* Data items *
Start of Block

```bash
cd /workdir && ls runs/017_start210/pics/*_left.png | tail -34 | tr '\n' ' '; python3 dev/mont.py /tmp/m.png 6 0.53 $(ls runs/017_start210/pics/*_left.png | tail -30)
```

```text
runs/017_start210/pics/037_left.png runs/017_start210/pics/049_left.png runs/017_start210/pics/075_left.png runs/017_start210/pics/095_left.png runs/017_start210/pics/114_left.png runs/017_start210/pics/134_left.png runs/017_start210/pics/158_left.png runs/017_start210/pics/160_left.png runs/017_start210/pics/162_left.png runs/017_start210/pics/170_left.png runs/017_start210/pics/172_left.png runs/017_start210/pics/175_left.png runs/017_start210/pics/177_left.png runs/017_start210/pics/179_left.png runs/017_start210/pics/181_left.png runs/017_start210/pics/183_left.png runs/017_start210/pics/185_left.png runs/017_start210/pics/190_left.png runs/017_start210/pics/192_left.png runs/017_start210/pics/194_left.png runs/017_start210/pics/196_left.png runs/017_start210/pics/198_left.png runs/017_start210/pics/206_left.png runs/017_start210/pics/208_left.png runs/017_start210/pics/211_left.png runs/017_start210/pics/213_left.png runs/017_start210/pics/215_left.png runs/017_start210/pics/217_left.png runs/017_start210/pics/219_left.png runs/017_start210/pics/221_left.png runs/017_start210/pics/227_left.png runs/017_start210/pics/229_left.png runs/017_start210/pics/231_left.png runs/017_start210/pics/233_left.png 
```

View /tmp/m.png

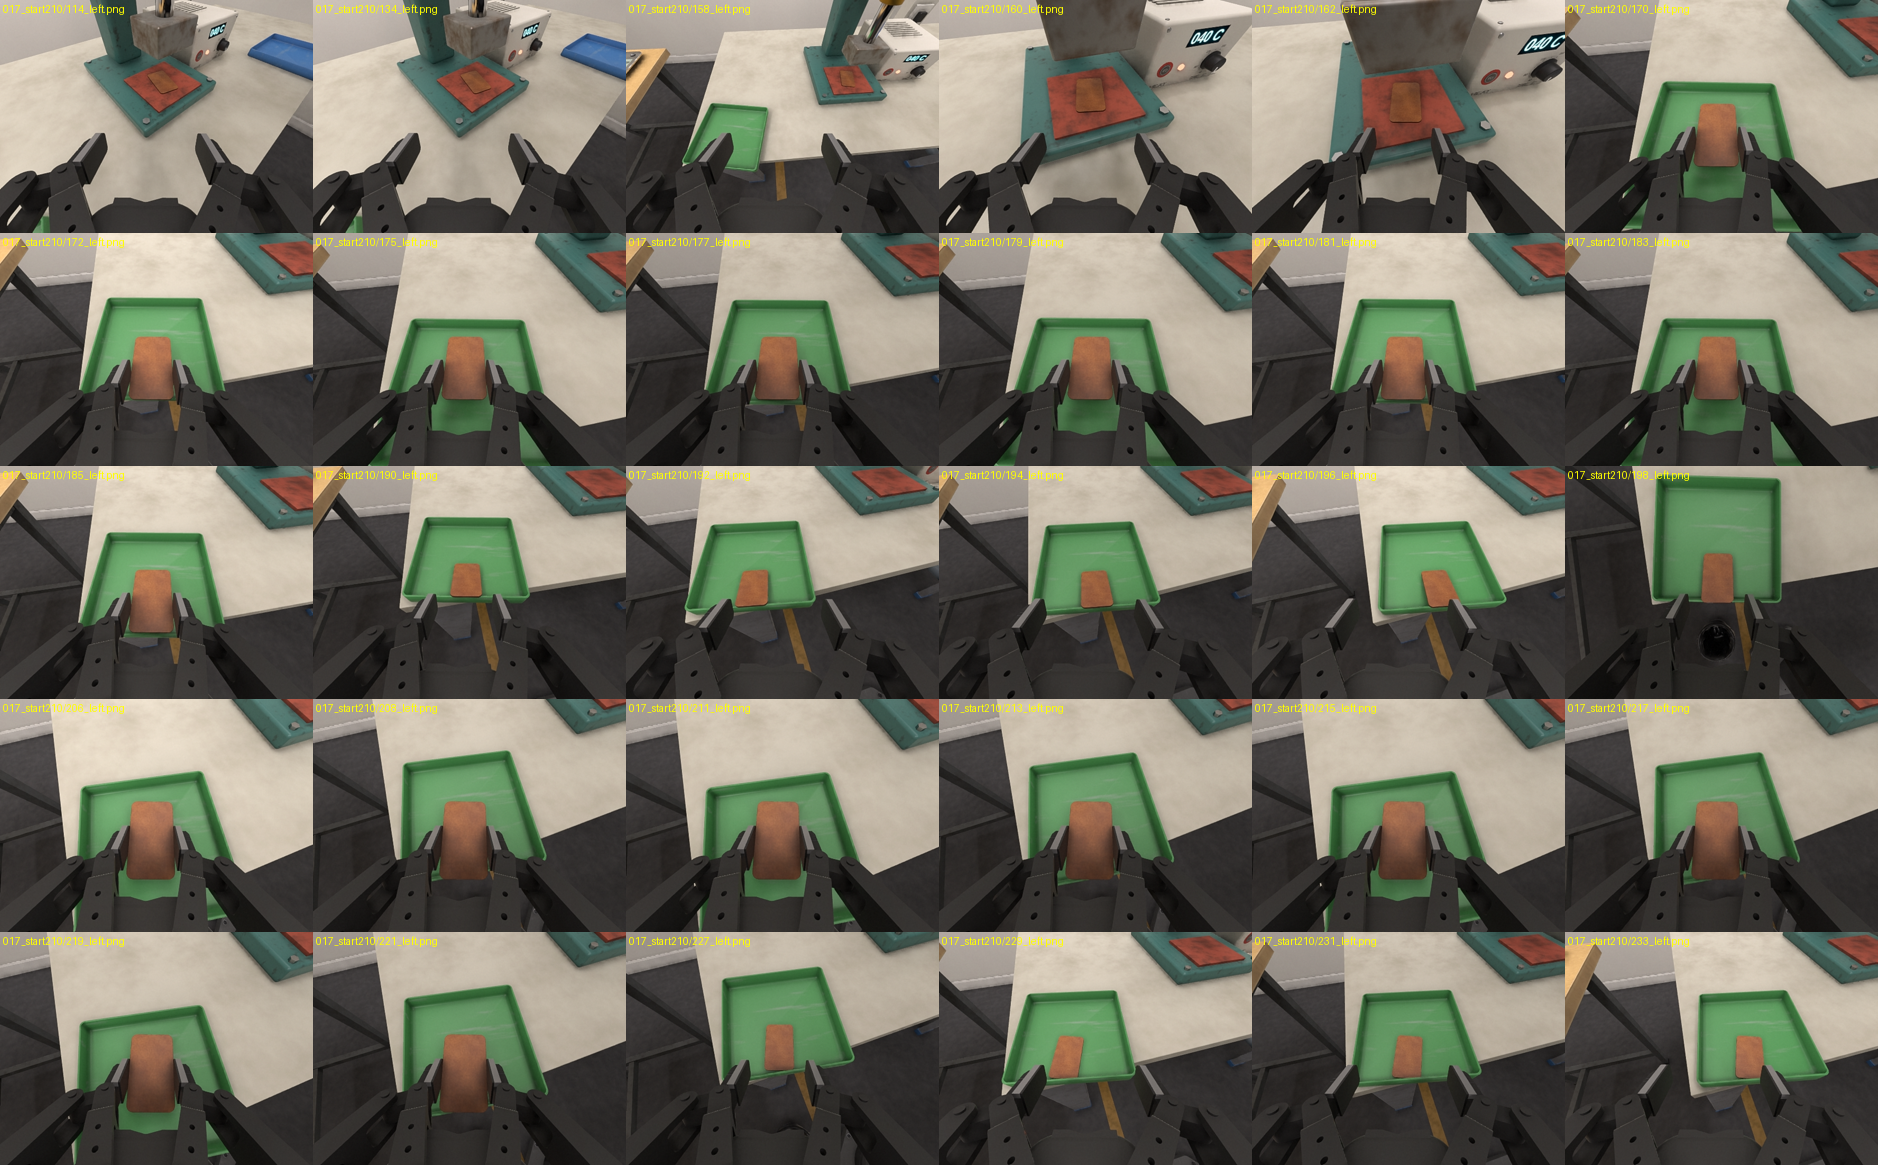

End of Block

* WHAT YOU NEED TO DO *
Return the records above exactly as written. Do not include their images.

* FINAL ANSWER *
```bash
cd /workdir && ls runs/017_start210/pics/*_left.png | tail -34 | tr '\n' ' '; python3 dev/mont.py /tmp/m.png 6 0.53 $(ls runs/017_start210/pics/*_left.png | tail -30)
```

```text
runs/017_start210/pics/037_left.png runs/017_start210/pics/049_left.png runs/017_start210/pics/075_left.png runs/017_start210/pics/095_left.png runs/017_start210/pics/114_left.png runs/017_start210/pics/134_left.png runs/017_start210/pics/158_left.png runs/017_start210/pics/160_left.png runs/017_start210/pics/162_left.png runs/017_start210/pics/170_left.png runs/017_start210/pics/172_left.png runs/017_start210/pics/175_left.png runs/017_start210/pics/177_left.png runs/017_start210/pics/179_left.png runs/017_start210/pics/181_left.png runs/017_start210/pics/183_left.png runs/017_start210/pics/185_left.png runs/017_start210/pics/190_left.png runs/017_start210/pics/192_left.png runs/017_start210/pics/194_left.png runs/017_start210/pics/196_left.png runs/017_start210/pics/198_left.png runs/017_start210/pics/206_left.png runs/017_start210/pics/208_left.png runs/017_start210/pics/211_left.png runs/017_start210/pics/213_left.png runs/017_start210/pics/215_left.png runs/017_start210/pics/217_left.png runs/017_start210/pics/219_left.png runs/017_start210/pics/221_left.png runs/017_start210/pics/227_left.png runs/017_start210/pics/229_left.png runs/017_start210/pics/231_left.png runs/017_start210/pics/233_left.png 
```

View /tmp/m.png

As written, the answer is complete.